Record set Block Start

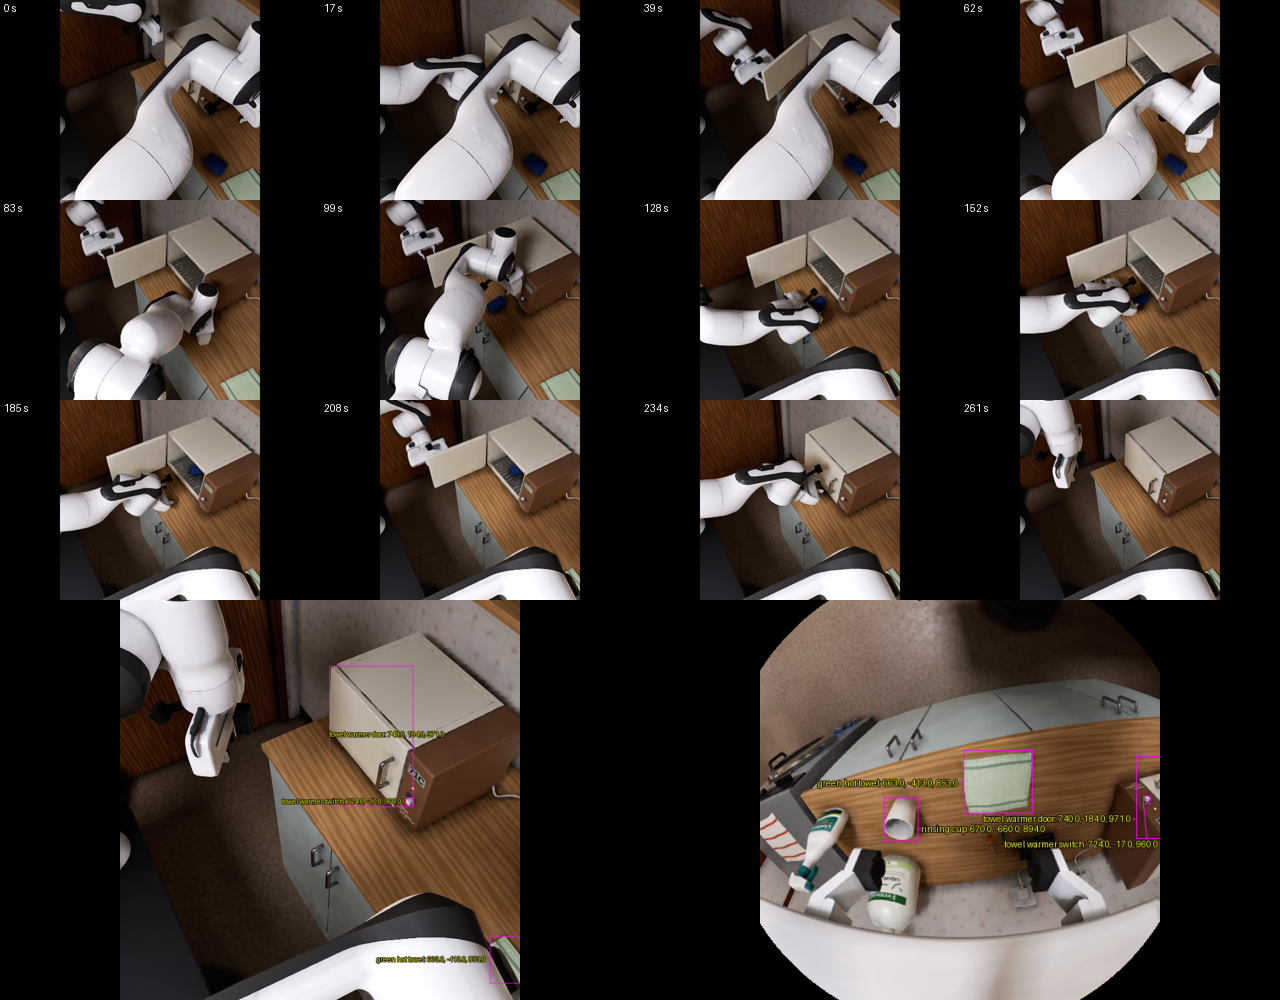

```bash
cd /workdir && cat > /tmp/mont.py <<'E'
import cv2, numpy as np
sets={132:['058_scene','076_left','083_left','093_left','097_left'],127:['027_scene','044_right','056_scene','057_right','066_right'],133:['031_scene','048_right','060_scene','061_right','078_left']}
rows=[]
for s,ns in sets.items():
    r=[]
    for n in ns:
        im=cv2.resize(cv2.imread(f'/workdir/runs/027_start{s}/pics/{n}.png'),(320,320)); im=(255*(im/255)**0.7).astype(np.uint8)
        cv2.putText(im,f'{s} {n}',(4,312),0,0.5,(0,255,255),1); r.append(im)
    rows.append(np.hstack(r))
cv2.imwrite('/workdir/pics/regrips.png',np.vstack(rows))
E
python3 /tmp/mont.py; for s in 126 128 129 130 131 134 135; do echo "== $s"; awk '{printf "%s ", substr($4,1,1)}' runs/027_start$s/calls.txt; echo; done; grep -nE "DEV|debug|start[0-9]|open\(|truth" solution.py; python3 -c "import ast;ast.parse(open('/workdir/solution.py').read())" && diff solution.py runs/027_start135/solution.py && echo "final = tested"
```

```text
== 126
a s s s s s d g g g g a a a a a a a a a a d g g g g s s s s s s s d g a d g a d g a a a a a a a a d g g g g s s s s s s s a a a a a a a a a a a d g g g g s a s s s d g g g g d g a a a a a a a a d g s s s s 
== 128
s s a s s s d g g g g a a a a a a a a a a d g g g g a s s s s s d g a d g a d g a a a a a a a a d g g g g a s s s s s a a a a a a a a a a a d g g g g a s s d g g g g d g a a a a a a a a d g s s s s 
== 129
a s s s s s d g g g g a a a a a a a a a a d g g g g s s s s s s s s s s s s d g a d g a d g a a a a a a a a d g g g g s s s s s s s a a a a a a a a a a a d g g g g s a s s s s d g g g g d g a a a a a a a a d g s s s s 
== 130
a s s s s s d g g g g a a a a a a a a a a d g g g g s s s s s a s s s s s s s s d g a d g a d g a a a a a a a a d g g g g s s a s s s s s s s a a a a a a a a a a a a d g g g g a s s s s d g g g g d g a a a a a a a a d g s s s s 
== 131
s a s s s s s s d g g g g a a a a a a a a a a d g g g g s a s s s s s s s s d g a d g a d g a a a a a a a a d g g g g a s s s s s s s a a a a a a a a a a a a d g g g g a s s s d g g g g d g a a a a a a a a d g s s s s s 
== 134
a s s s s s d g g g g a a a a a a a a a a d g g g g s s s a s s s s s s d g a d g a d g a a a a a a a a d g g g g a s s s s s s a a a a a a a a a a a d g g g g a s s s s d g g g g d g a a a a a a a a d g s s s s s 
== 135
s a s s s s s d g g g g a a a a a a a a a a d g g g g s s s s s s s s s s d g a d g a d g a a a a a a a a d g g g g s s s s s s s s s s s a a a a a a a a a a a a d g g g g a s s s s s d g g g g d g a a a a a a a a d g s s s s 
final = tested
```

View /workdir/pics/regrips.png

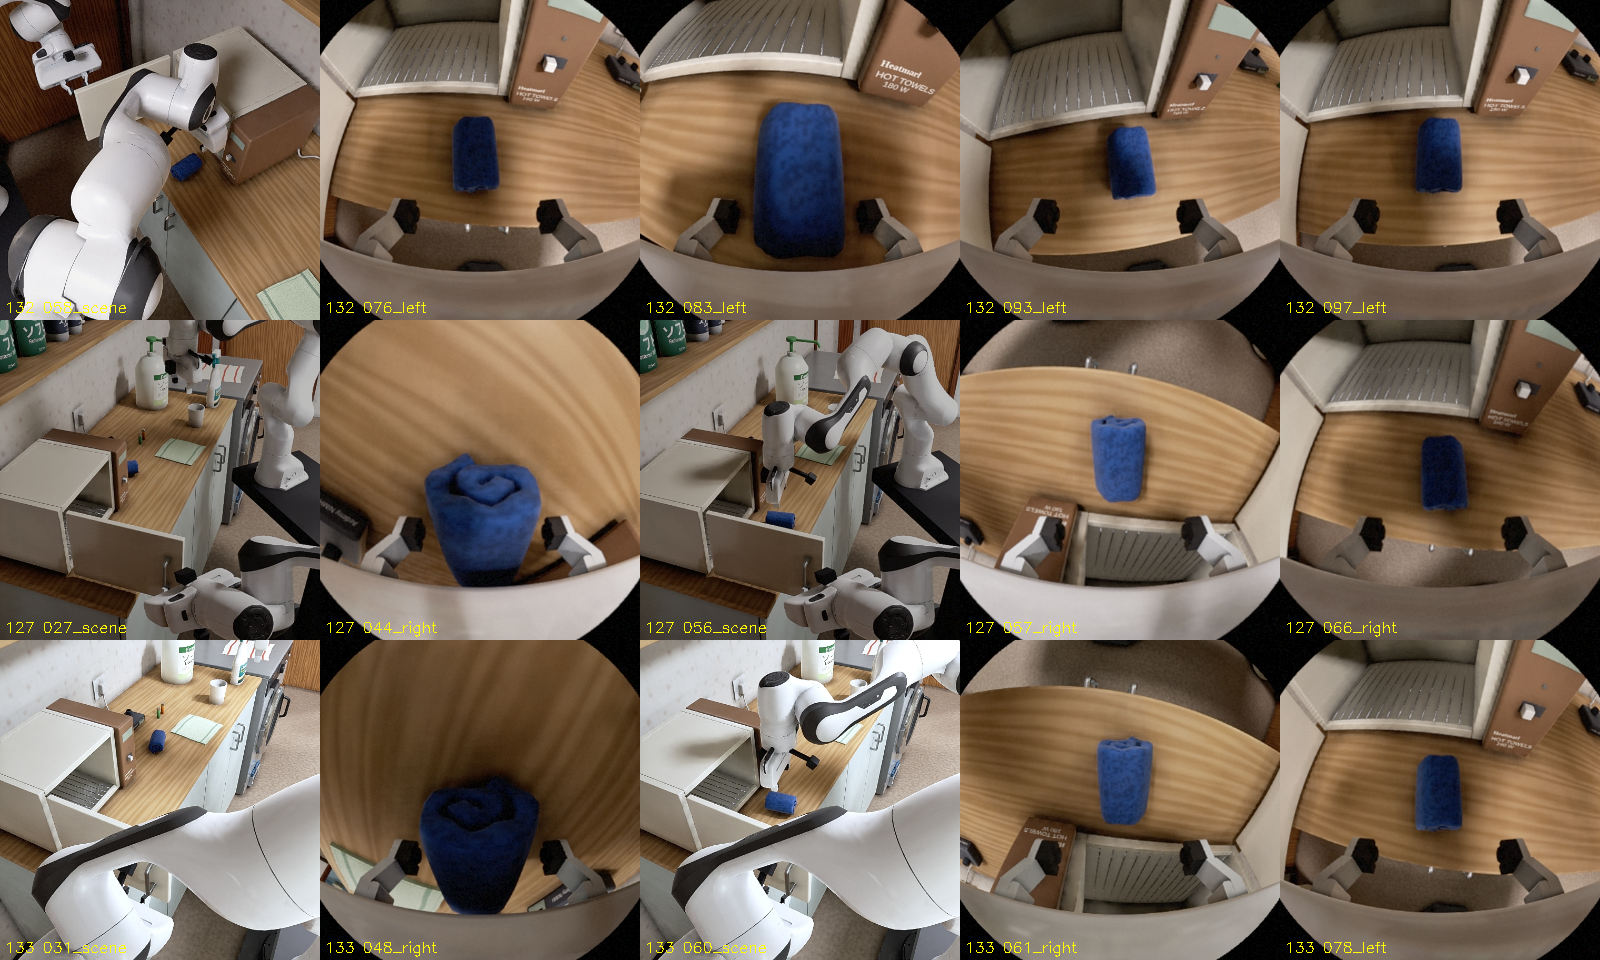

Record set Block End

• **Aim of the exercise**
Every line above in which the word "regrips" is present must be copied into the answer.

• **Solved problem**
cv2.imwrite('/workdir/pics/regrips.png',np.vstack(rows))
View /workdir/pics/regrips.png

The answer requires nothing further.